Peut-on parler de « Lied » à propos de cette (piètre) adaptation française1 des beiden Grenadiere de Heine ? L'histoire est connue, illustrée postérieurement par Schumann, et il est malaisé d'écouter cette pièce sans se référer à cette seconde et populaire version. C'est à la fois une ballade et une romance (à la mode alors à Paris). Epique, d'un romantisme authentique, la pièce est plus illustrative que celle de Schumann.

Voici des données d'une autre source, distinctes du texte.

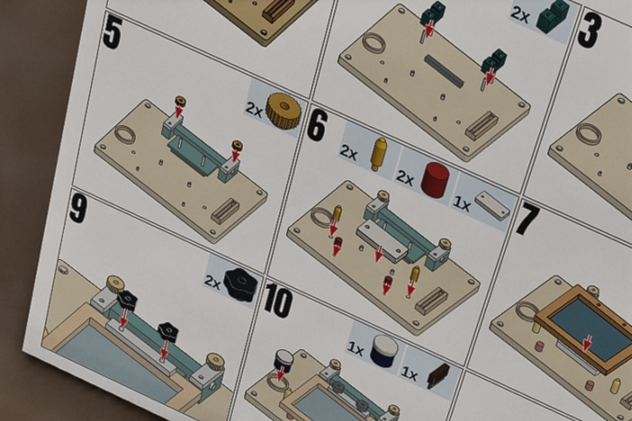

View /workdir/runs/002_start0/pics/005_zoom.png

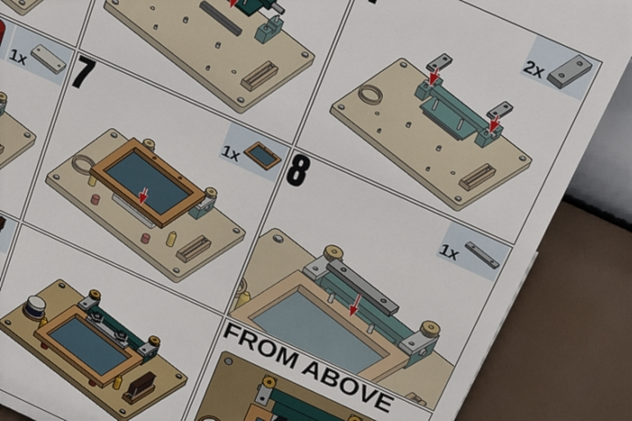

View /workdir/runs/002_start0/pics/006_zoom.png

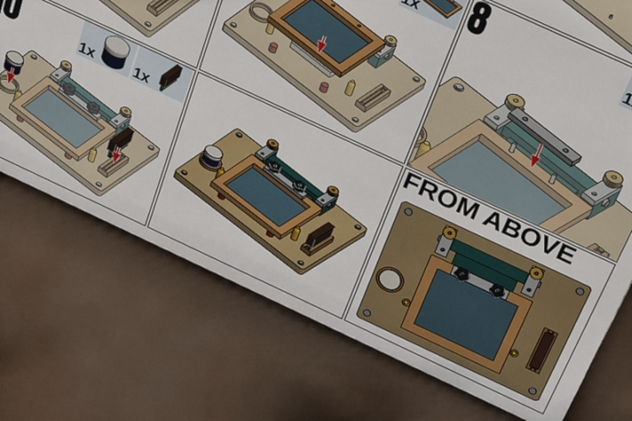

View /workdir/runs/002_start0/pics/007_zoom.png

La lassitude de la marche du début est extraordinaire, les silences interrogatifs, l'évocation hallucinée de l'Empereur se dressant, la citation d'une Marseillaise intégrale, vibrante d'émotion, sont du grand art, du Wagner déjà. Le second lied de Méphisto (« Was machts du mir vor Liebchens Tür »), est une véritable sérénade, légère sur les accords staccato du piano. La « Romance à l'étoile », sans conteste la pièce la plus célèbre de Tannhäuser, avec la marche des pèlerins, est chantée par Wolfram, le chasseur, le chanteur, le chevalier, l'ami, qui invoque l'étoile du soir pour lui confier son chagrin. C'est sans doute l'une des plus belles mélodies écrites par Wagner, le véritable cantabile, « un traité du pur amour » a écrit André Tubeuf. Poésie intense, sérénité, plénitude, conduite exemplaire de la voix, l'émotion que communique le chant de Kresimir Strazanac est forte.

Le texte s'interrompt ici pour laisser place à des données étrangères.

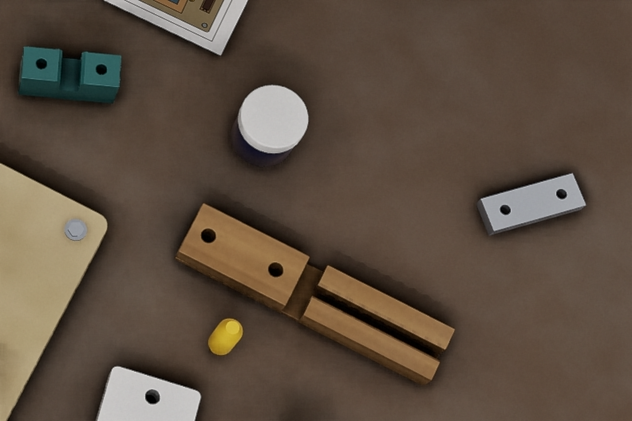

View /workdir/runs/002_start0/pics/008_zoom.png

La notoriété de Moritz Eggert n'a pas réellement encore passé le Rhin, malgré ses nombreux opéras et oratorios. Les deux mélodies (« Tierchen », et « Rondo Allemagne », extraites des Neue Dichter Lieben) sont originales et séduisantes. La partie pianistique caractéristique, efficace, vivante et colorée soutient une belle ligne vocale, dont le caractère modal surprend agréablement.

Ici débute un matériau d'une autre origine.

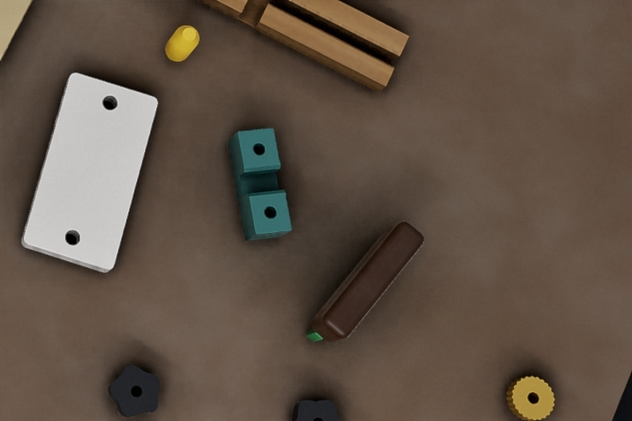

Kresimir Strazanac et Mihaly Menelaos Zeke se sont connus à Stuttgart, où le premier achevait sa formation, il s'agissait donc de retrouvailles. Maintenant installé à Zürich, où il est régulièrement programmé à l'opéra, sa voix ample, bien timbrée dans tous les registres, son intelligence musicale, sa diction exemplaire et son aisance le promettent à une très belle carrière internationale. Quant à Mihaly Menelaos Zeke, ses qualités proprement extraordinaires sont confirmées : une maîtrise technique d'exception, un sens musical, une écoute qui en font le partenaire rêvé des chanteurs2. Une collaboration dont on attend beaucoup…Pourquoi pas une Schöne Magelone dans les années qui viennent ?                                                                          

  1. « Longtemps captifs chez le Russe lointain » … n'a pas grand-chose à voir avec « Nach Frankreich zogen zwei Grenadier »…
  2.  Sans oublier ses qualités de pédagogue et de présentateur, déjà signalées, mais très appréciées d'un public curieux.